Home > League of Dragons (Temeraire #9)(2)

League of Dragons (Temeraire #9)(2)
Naomi Novik

“I am so very sorry Shen Shi and the others had to go back to China,” Temeraire said finally, in an echo of Laurence’s thoughts. “If we were only traveling in company, perhaps…”

He trailed off. Even the most relentless optimism could not have imagined a rescue for the poor Chevalier: three heavy-weights together would have had difficulty in carrying her. “At least we might have given her some hot porridge,” Temeraire said.

“If it is any consolation to you,” Laurence said, “remember she came into this country as a conqueror, and willingly.”

“Oh! What would the dragons of France not do for Napoleon?” Temeraire said. “When you know how much he has given them, and how he has changed their lot: built them pavilions and roads through all Europe, and given them their rights? You cannot blame her, Laurence; you cannot blame any of them.”

“Then at least you may blame him,” Laurence said, “for trading so far on that loyalty to bring her and her fellows into this country in a vain and unjustified attempt at conquest. It was never in your power to prevent her coming, or to rescue her. Only her master might have done so.”

“I do,” Temeraire said. “I do blame him, and Laurence, it would be beyond everything, if he should escape us now.” He heaved a deep breath, and raised his head again. “I am ready to go.”

The men were already aboard; Temeraire lifted Laurence to his place at the base of his neck, and with a spring not as energetic as Laurence would have liked, they were aloft again. Beneath them, the stoat crept out of its hiding-place and went back to its feasting.

The ferocious wind managed to come as a surprise again, even after so short a break in their flying. The last warmth of autumn had lingered late into November, but the Russian winter had come with a true vengeance now, more than justifying all the dire warnings which Laurence had heard before its advent, and to-day the temperature had fallen further still. He was used to biting cold upon the deck of a racing frigate or aloft upon a dragon’s back in winter, but no experience had prepared him to endure this chill. Leather and wool and fur could not keep it out. Frost gathered thickly on his eyelashes and brows before he could even put his flying-goggles back on; when at last he secured them, the ice melted and ran down the insides of the green glass, leaving trails across his sight like rain.

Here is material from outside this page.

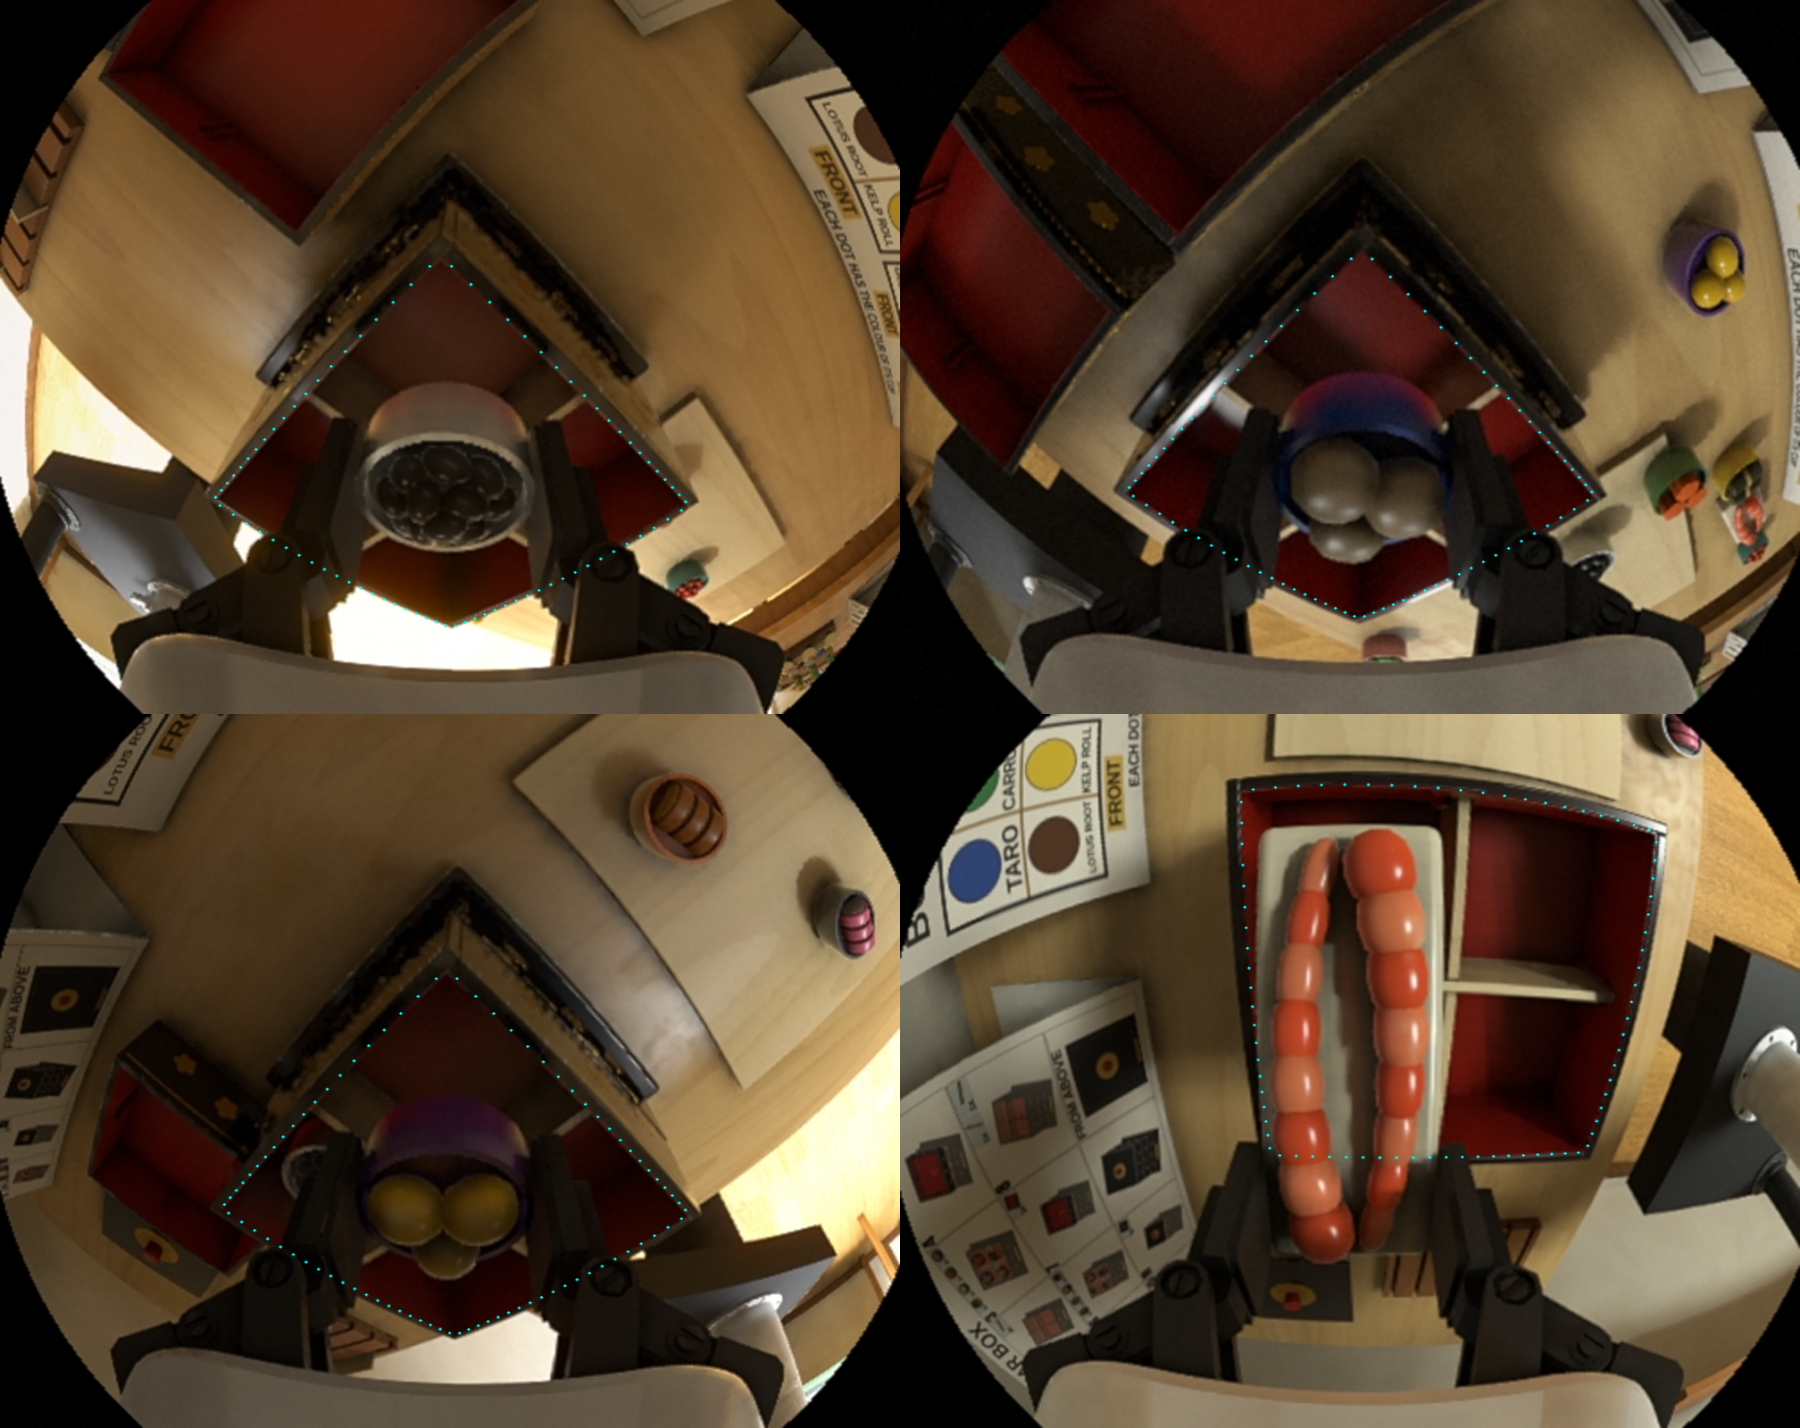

The ground crew traveling in the belly-netting, shielded better from the wind, might huddle together and make a shared warmth; he had given his scant handful of officers permission to sit together in twos and threes. He could permit himself no such comfort. Tharkay had left them two weeks before, on his way to answer an urgent call to Istanbul; there was no-one else whom Laurence might sit with, without awkwardness—Ferris could not be asked without reflection on Forthing, and equally the reverse; and he could not ask them both, when they might at any moment be attacked. They had to be spread wider than that across Temeraire’s back.

He endured the cold as best he could beneath wrappings of oilcloth and a patchwork fur made of rabbit- and weasel-skins, keeping his fingers tucked beneath his arm-pits and his legs folded. Still the chill crept inexorably throughout his limbs, and when his fingers reached a dangerous numbness and ceased to give him pain, he forced himself to stand up in his straps. He carefully unlatched one carabiner, working slowly with thick gloves and numbed hands, and hooked it to a further ring; he then undid the second, and made his way along the harness hand-over-hand to the limits of the first strap before latching back on.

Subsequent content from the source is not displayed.